Almost all, fully 95 percent, of the world sleeps with their baby, and there are only very few cultures in the world for which babies sleeping alone is even thought to be acceptable or desirable.
In many Asian cultures where cosleeping is the norm, including China, Vietnam, Cambodia and Thailand, Sudden Infant Death Syndrome (SIDS) is either unheard of or rare. In Hong Kong and Japan, which have almost universal cosleeping, SIDS rates are among the lowest in the world.

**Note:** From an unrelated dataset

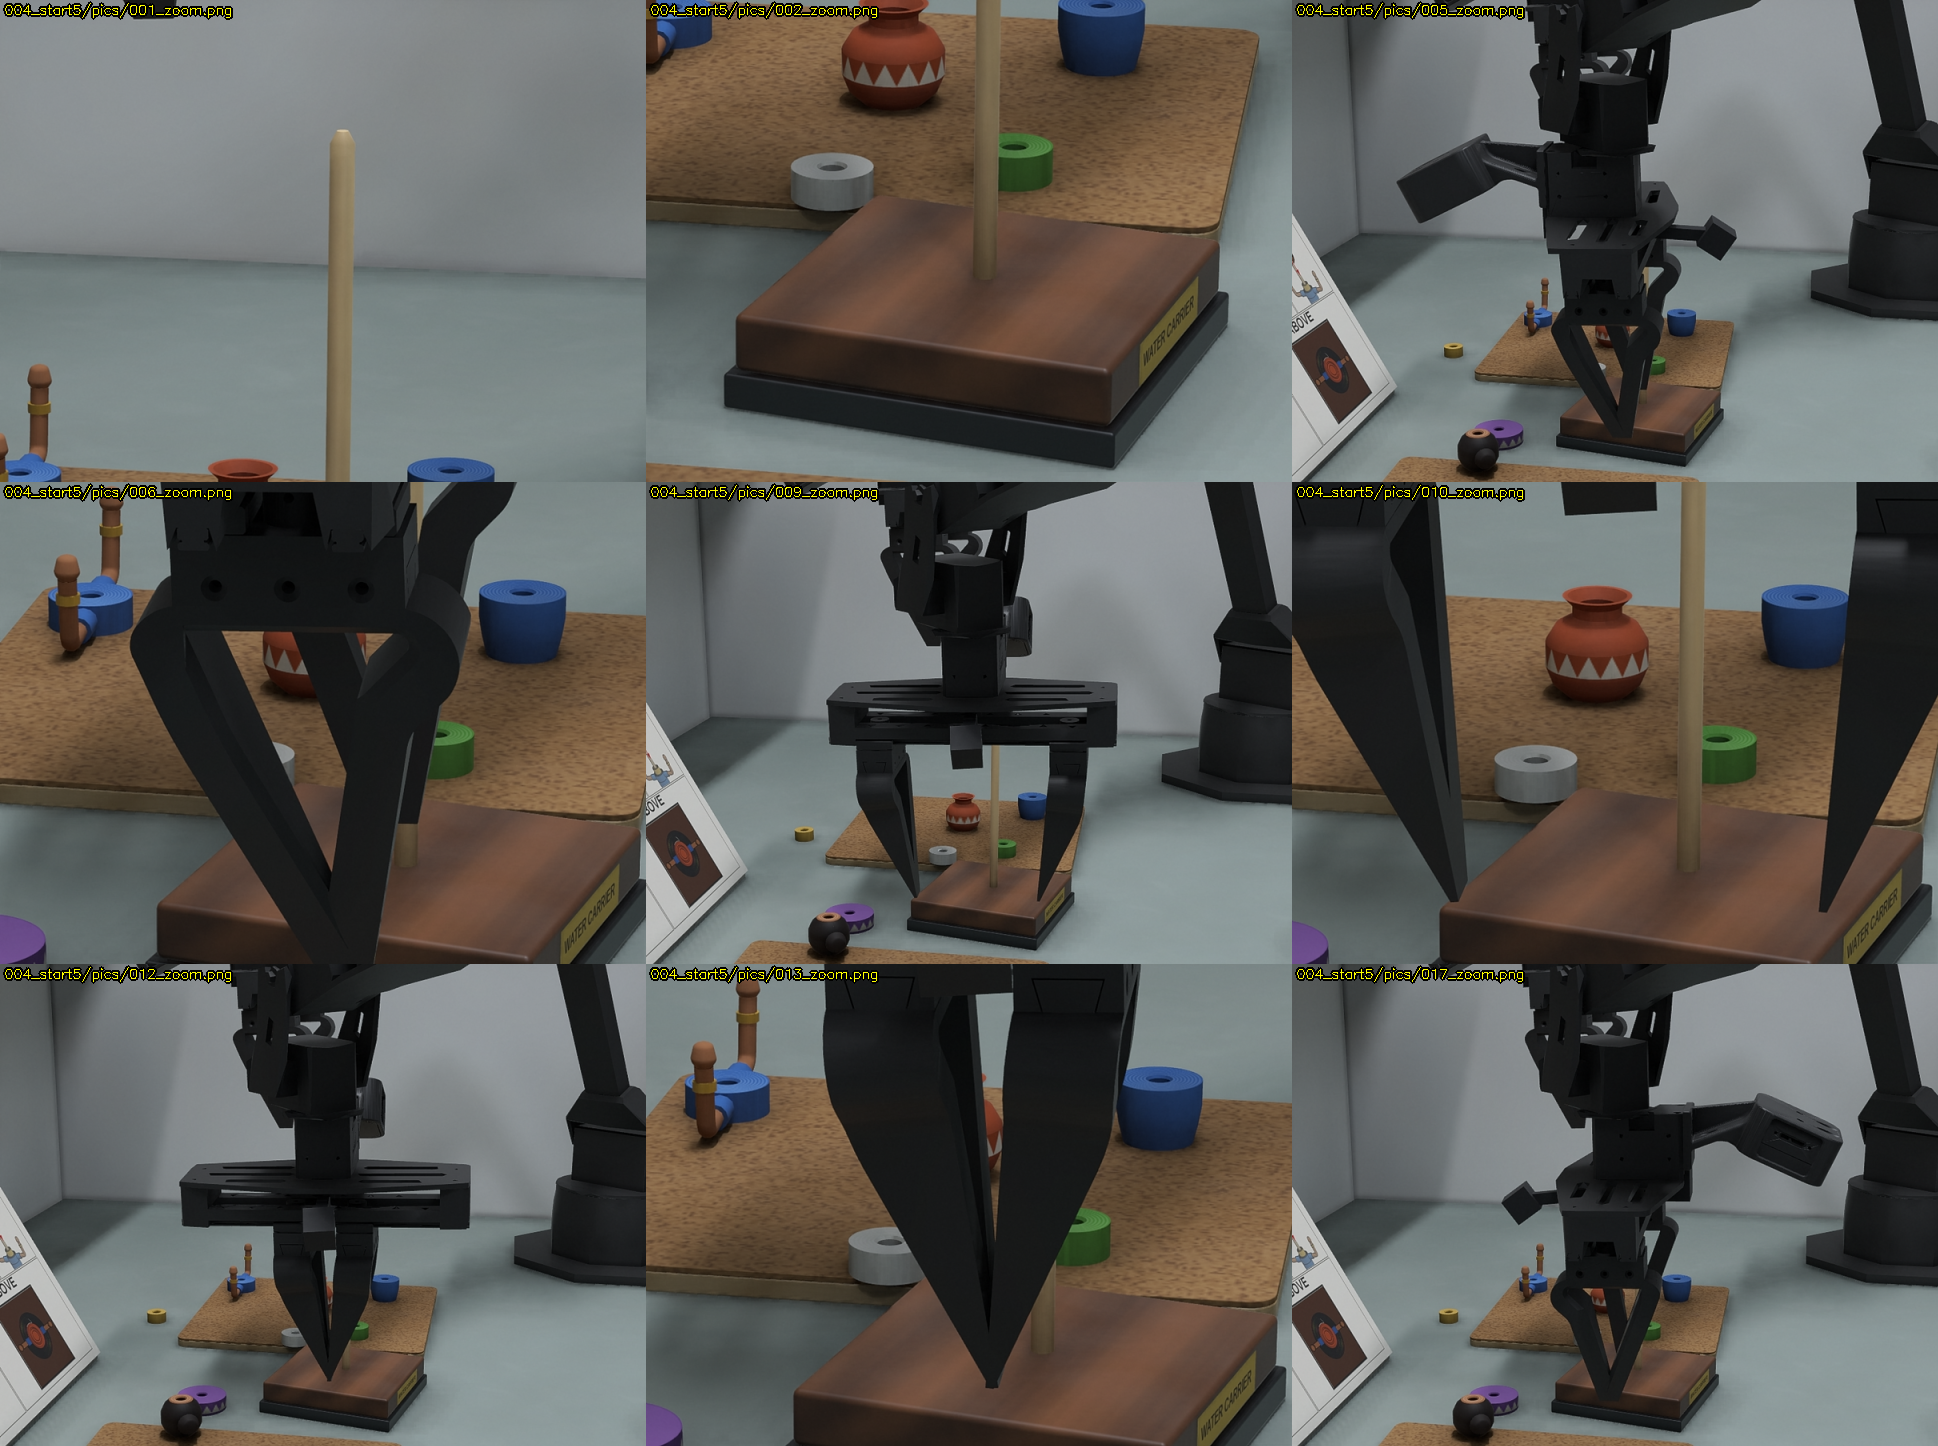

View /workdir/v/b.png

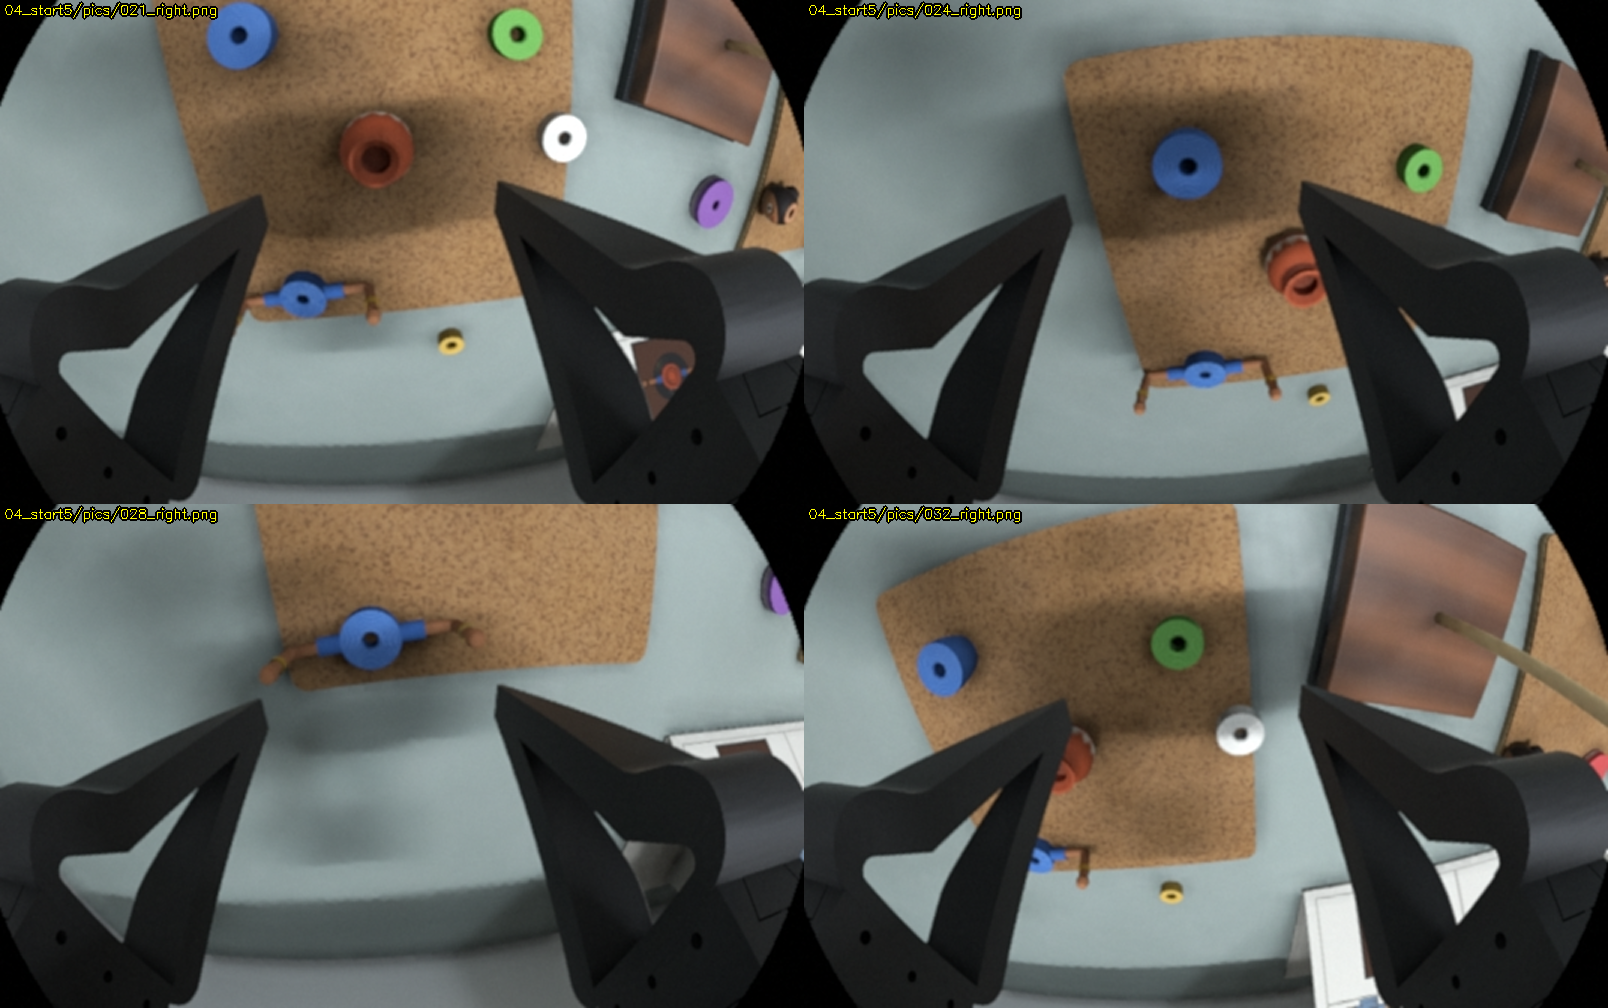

The vast majority of scientific studies on infant behavior and development conducted in diverse fields during the last 100 years suggests that the question placed before us should not be “Is it safe to sleep with my baby?” but rather, “Is it safe not to do so?” 


Baby & Father in a Bed

Some Advantages of Cosleeping:-
  • Easy to respond to baby’s cues, thereby facilitating attachment parenting.
  • A key element in mother-child bonding.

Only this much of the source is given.